This direction was simultaneously supplemented by research done about the same epoch, in part by scholars outside Germany, and about the history of philosophy,105 the critique of ideology, 106 and the critique of language. 107 Research about antisemitism turned relatively late to the economic bases of Antisemitism 108 in the narrower sense, and to the religious roots of antisemitism.109

After this first period of specialized studies, current research tends on the one hand to present its results in anthologies spanning several chronological periods,110 and on the other hand to use the multiplicity of components that comprise the whole weave of the origins of modern antisemitism.
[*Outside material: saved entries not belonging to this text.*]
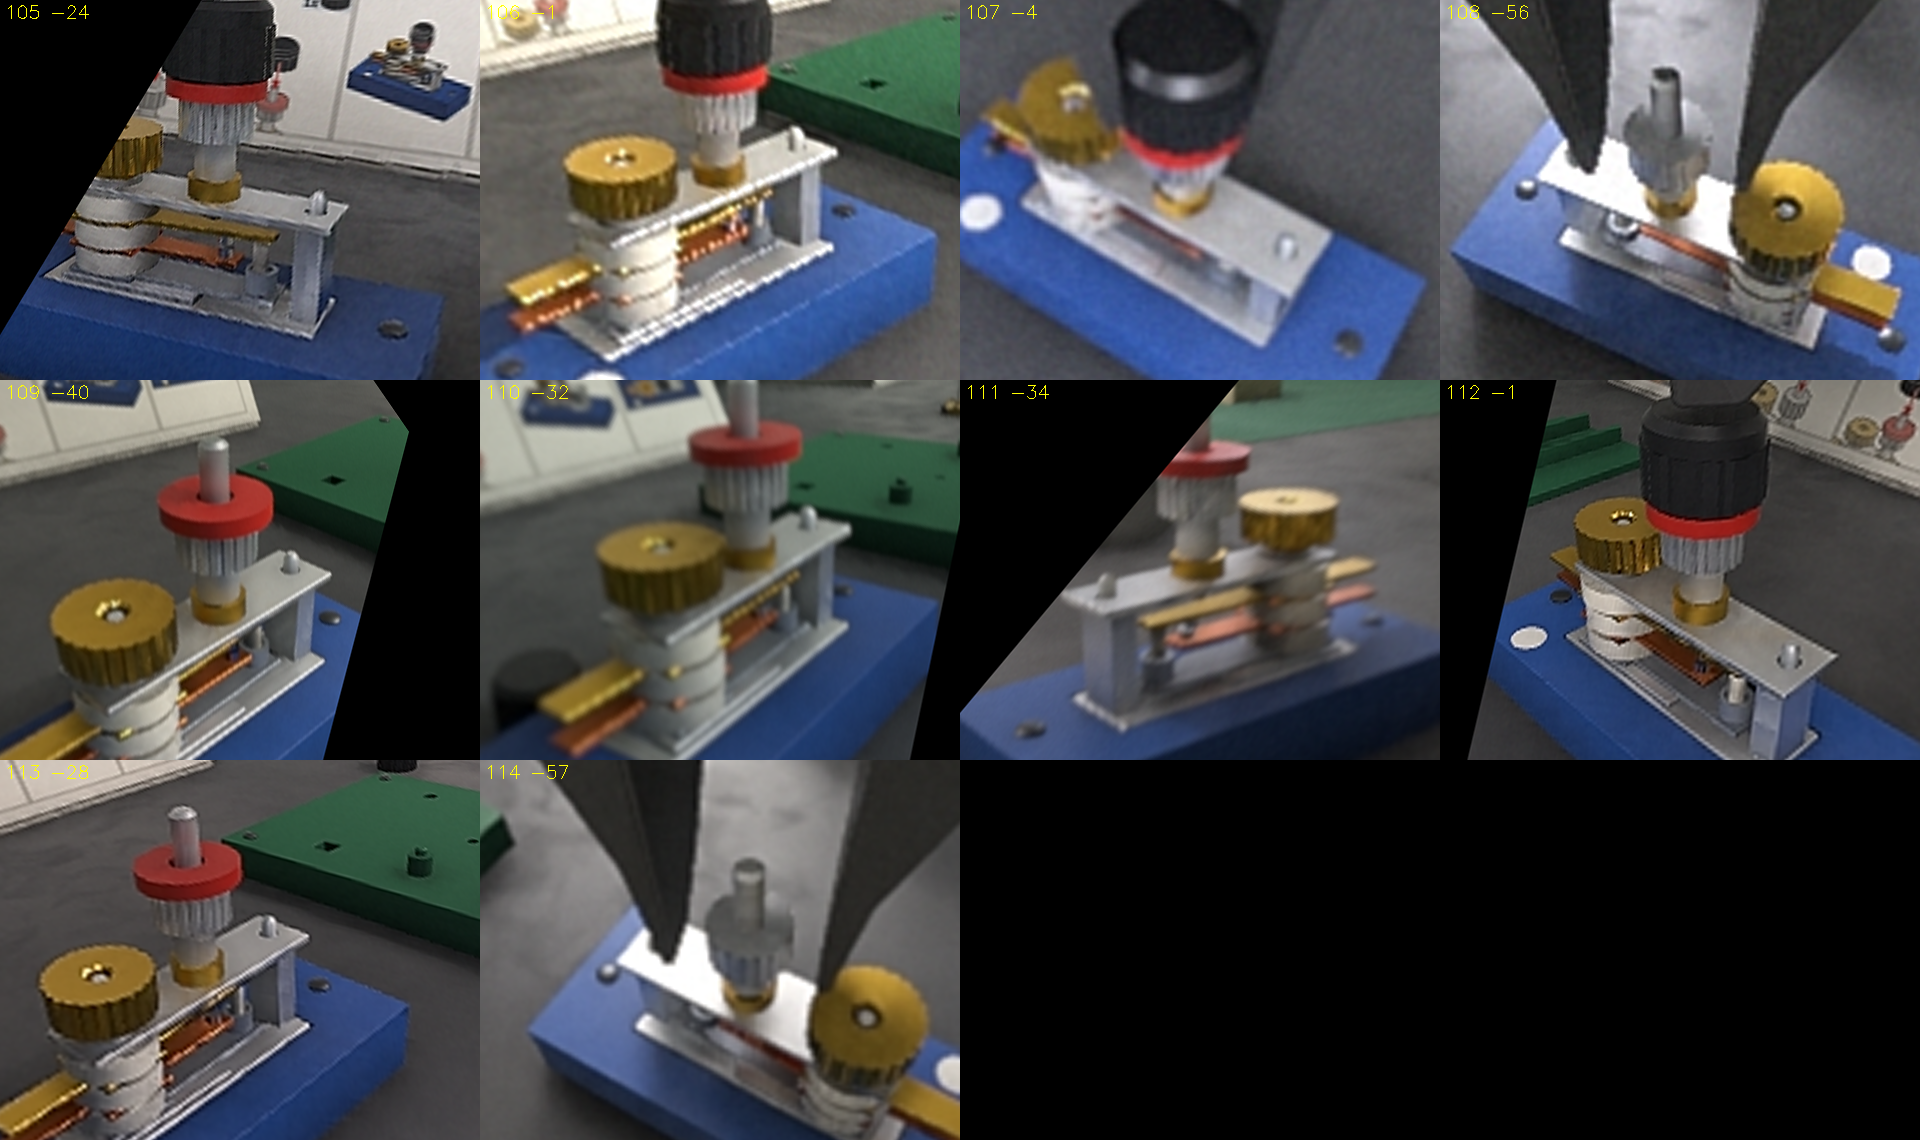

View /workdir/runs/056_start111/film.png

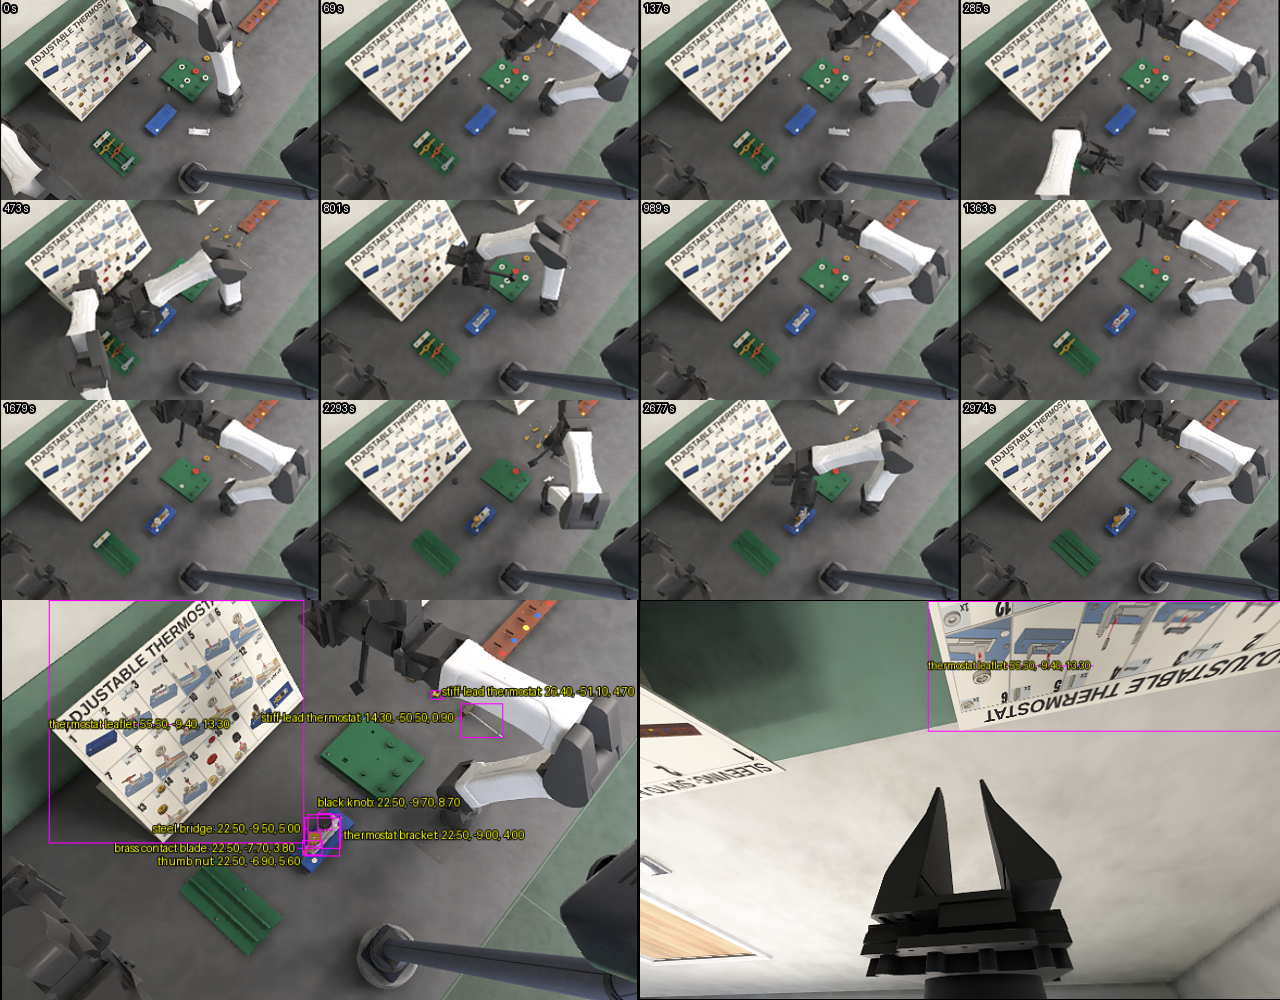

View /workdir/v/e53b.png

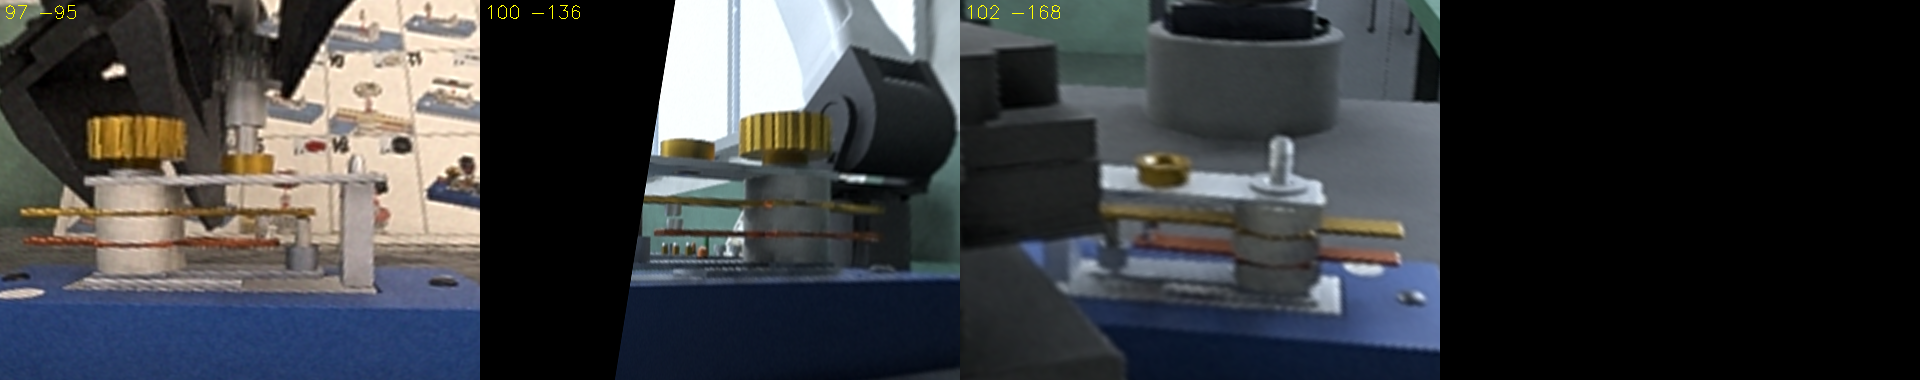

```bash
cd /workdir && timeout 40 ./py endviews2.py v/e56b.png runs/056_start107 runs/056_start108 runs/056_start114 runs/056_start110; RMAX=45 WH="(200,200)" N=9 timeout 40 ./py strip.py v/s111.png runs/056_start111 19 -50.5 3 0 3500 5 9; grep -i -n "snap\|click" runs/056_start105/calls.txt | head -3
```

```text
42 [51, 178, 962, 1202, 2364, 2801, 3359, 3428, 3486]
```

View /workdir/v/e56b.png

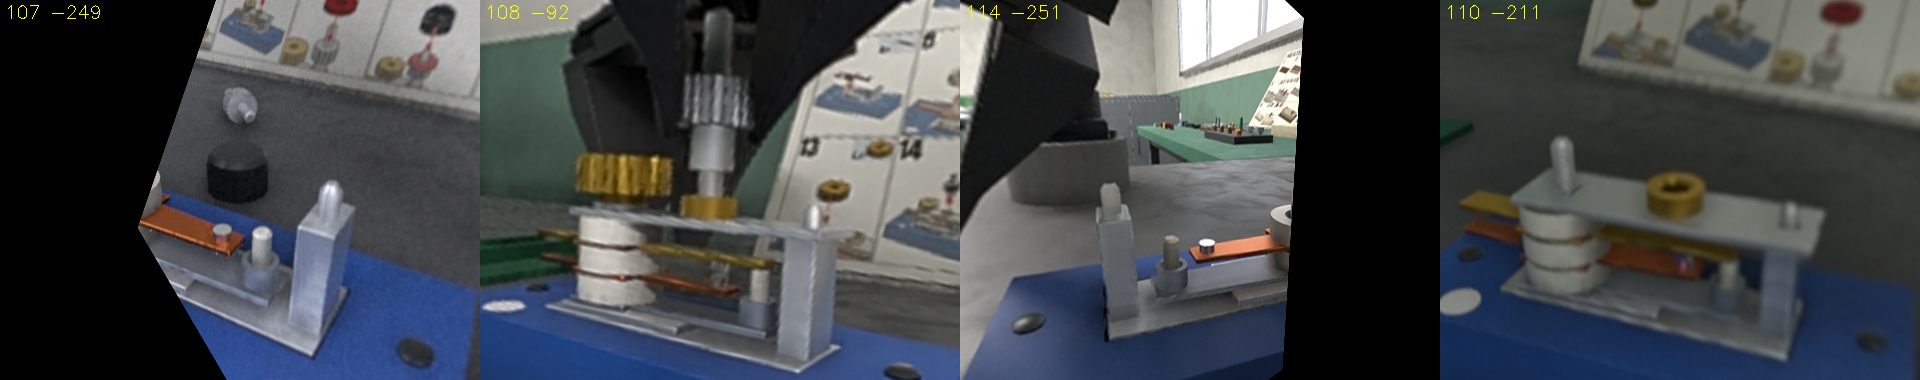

The problem of German Jewish history is placed in context as a "piece of social history,"111 utilizing memoirs and other evidence, by both Jews and non-Jews.112

In the framework of this new research on antisemitism, which also includes contributions by regional and urban historians,113 there has also occurred since 1945 a deepening of knowledge about antisemitism in the Weimar Republic 114 and the Nazi era. As a result, individual scholarly contributions have focused on the measures for the legal, occupational, and social discrimination against Jews, and also elaborated on their persecution and extermination. 115 Some of these studies have illuminated the consequences of antisemitism for the relations between Jews and non-Jews and also investigated the patterns of daily life (Alltagsleben) of the Jewish minority.116 Finally, some research has focused attention on the problem of resurgent antisemitism after 1945.117

The creation of three specialized research centers-the Cologne library Germania Judaica,118 the Research Center for the History of National Socialism in Hamburg, and the Center for Research on Antisemitism at the Technical University in Berlin-has enriched historical research about the multi- causality of antisemitism in the nineteenth and twentieth centuries and has continued the traditions of the critical theories and methods of research begun in American exile. Thus research about the events of the Nazi epoch, 1933-1945, "has broken out of the framework of a strictly limited historical analysis."119

An interdisciplinary approach, combining the humanities and the social sciences, has begun to emerge in research about events during the Nazi period. Traditional historical sources have been augmented by returning to the methodology of the psychoanalytically oriented Studies in Prejudice.120 Furthermore, the type of documentary evidence has expanded to include sources from creative literature,121 testimony from the visual arts,122 and personal memoirs or oral history. This material has not only enriched academic publication, but has also begun to be evident in documentary films and television.123 Needless to say, the research results of these new sources and forms of presentation to the public is still fragmentary.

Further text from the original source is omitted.